Lalu bagaimana dengan tafaqquhnya seorang hamba atas agama ini bila meloncati pagar adab dan tatakrama?? ketika shalat slalu menjadi prioritas dalam ibadah tapi diluar shalat maksiat menjadi pemuas sifat hewaniyah?? tentu ini yang menjadi maksud dari sabda Nabi Yang artinya: “Kabarilah aku tentang Ihsan? Bersabda Rosulullah SAW bahwasanya engkau menyembah Allah SWT seakan engkau melihatnya, kalau engkau tidak dapat yang demikian itu maka ketahuilah bahwa Allah SWT melihatmu”. Inilah bagian yang menjadi kajian khusus dunia Tashawwuf, hingga manusia dapat menjadi dirinya sendiri baik diwaktu shalat atau diluar shalat (tetap muroqobah) yang dibarengi akhlak karimah.

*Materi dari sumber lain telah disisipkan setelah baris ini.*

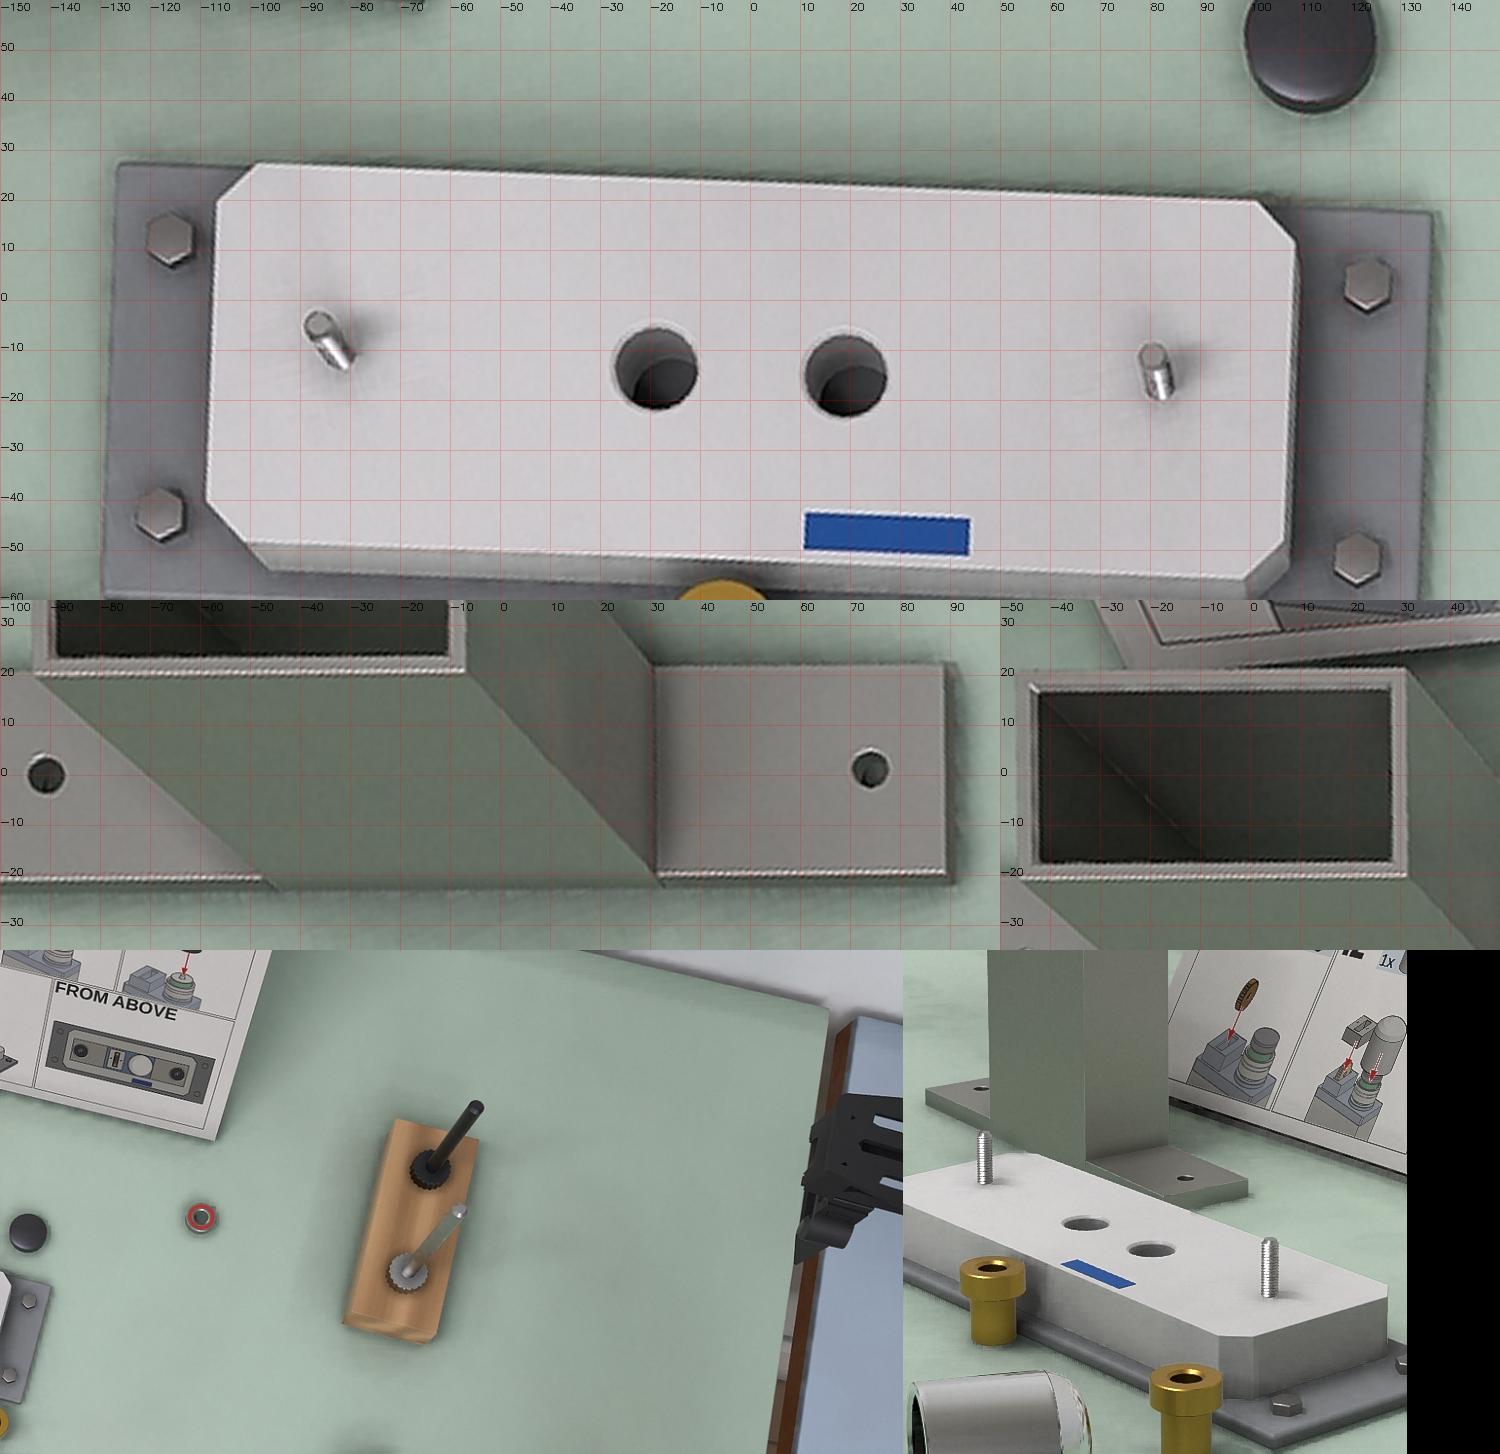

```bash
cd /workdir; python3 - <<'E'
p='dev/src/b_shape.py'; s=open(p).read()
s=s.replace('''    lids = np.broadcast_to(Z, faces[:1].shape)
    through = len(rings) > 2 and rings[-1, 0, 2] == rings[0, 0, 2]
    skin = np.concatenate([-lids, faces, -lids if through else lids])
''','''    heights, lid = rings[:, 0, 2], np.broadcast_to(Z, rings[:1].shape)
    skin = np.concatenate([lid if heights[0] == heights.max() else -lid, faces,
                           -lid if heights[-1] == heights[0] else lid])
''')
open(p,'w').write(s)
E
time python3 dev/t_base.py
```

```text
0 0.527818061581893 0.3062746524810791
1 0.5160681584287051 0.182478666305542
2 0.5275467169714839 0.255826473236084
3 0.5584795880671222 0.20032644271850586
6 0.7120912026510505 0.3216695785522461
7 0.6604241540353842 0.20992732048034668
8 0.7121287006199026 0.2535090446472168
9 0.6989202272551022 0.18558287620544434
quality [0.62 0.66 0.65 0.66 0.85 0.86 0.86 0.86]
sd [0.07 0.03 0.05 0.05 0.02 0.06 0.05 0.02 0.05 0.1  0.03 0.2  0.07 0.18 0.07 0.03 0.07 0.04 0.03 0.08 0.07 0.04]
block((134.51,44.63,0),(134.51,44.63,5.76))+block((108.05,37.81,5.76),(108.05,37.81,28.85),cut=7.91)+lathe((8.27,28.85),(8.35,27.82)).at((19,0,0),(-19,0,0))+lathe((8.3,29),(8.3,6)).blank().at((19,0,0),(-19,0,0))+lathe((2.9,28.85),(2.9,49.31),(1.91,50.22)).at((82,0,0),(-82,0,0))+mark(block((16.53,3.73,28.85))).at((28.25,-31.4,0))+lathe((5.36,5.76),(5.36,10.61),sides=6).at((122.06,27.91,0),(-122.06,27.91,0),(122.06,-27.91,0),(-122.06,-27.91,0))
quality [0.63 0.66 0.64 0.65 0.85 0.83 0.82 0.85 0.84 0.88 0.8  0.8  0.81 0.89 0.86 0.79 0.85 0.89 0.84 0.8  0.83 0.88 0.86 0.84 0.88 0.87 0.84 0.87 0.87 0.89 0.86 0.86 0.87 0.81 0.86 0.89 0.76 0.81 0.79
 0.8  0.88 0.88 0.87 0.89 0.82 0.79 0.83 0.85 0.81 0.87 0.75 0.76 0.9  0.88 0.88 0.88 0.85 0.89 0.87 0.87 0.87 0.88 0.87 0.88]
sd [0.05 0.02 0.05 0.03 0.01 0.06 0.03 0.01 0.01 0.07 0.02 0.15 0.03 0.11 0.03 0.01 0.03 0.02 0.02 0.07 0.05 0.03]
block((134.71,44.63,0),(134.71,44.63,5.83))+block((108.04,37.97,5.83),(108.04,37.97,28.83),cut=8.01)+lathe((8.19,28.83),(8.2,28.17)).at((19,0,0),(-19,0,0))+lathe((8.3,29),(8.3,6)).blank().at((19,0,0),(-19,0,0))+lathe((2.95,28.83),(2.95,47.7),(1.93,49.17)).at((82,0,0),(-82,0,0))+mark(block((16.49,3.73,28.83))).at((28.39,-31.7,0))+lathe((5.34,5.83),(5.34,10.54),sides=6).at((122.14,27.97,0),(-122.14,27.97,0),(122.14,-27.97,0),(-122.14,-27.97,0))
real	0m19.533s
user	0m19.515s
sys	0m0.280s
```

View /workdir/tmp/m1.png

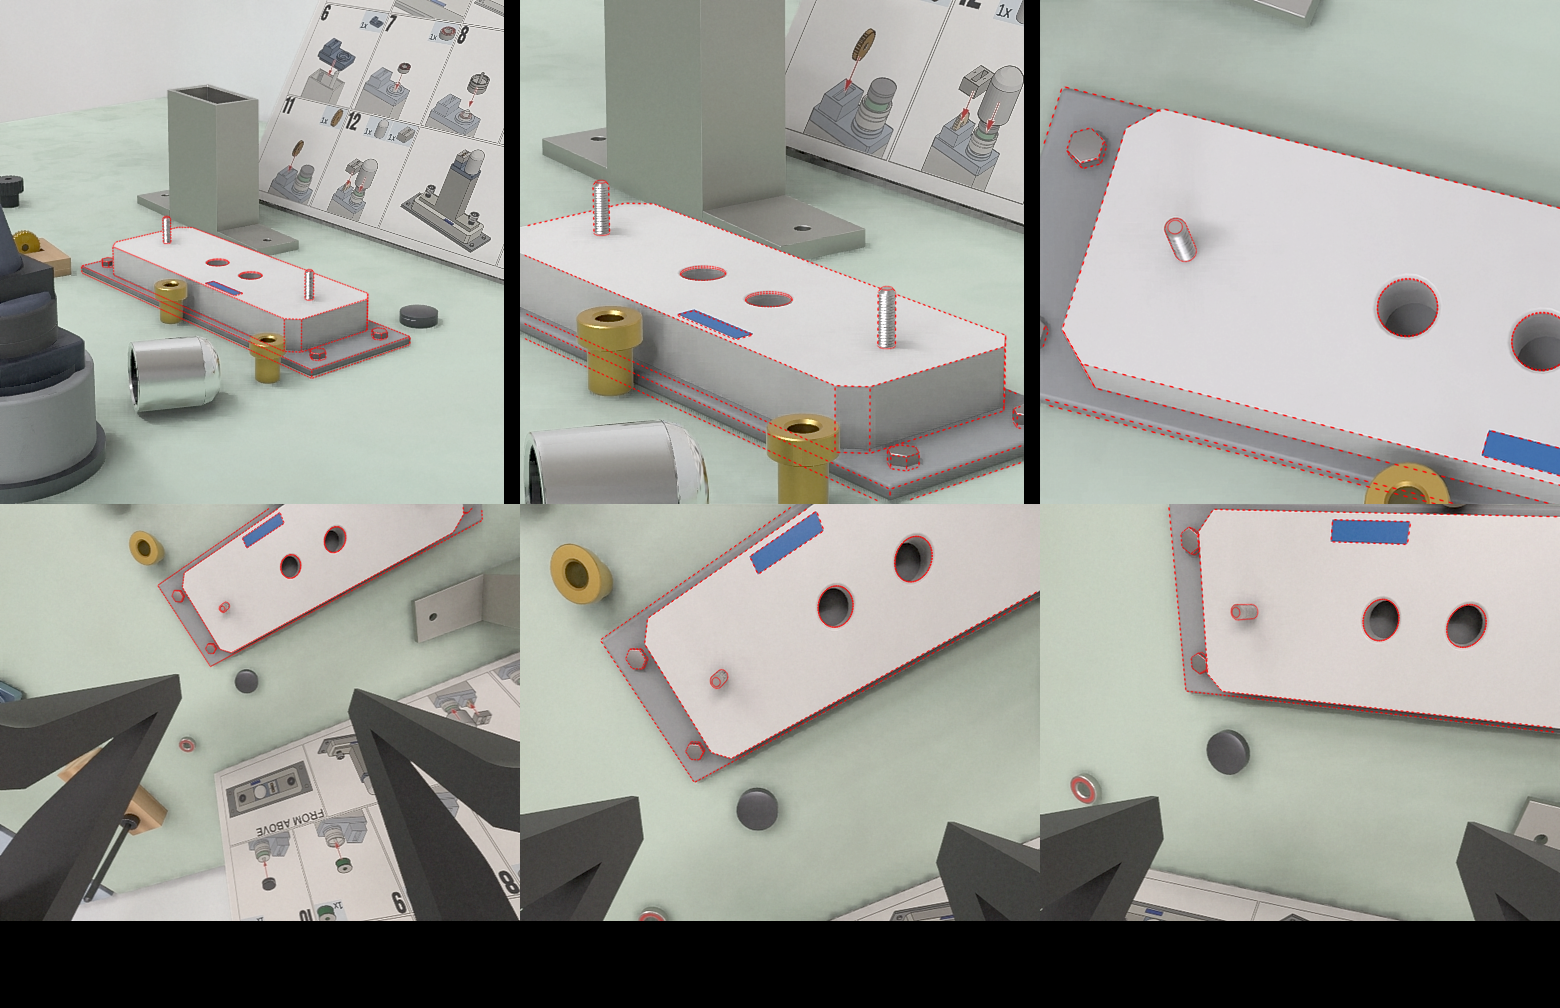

Akhirnya mari kita berbenah diri dengan memproses sikap untuk selalu beradab, baik itu dalam beribadah kepada Allah atau bermu'amalah sesama manusia, jadikan hati selalu merasa diawasi dengan keberadaan Allah, agar semua bentuk amalan dapat kita pertanyakan sebelum kita kerjakan, bila memang mendapat jawaban baik, kerjakanlah, bila tidak, tinggalkanlah. Inilah amalan para sufi dari qurun ke qurun yang menjadikan adab sebagai pondasi semua ibadahnya.
Saudaraku... ingatlah selalu diantara ungkapan yang populer sejak kenabian pertama hingga dari abad ke abad adalah : "jika engkau tidak merasa malu maka perbuatlah apa yang engkau inginkan". (H.R.Bukhari) Wallahu a'lam.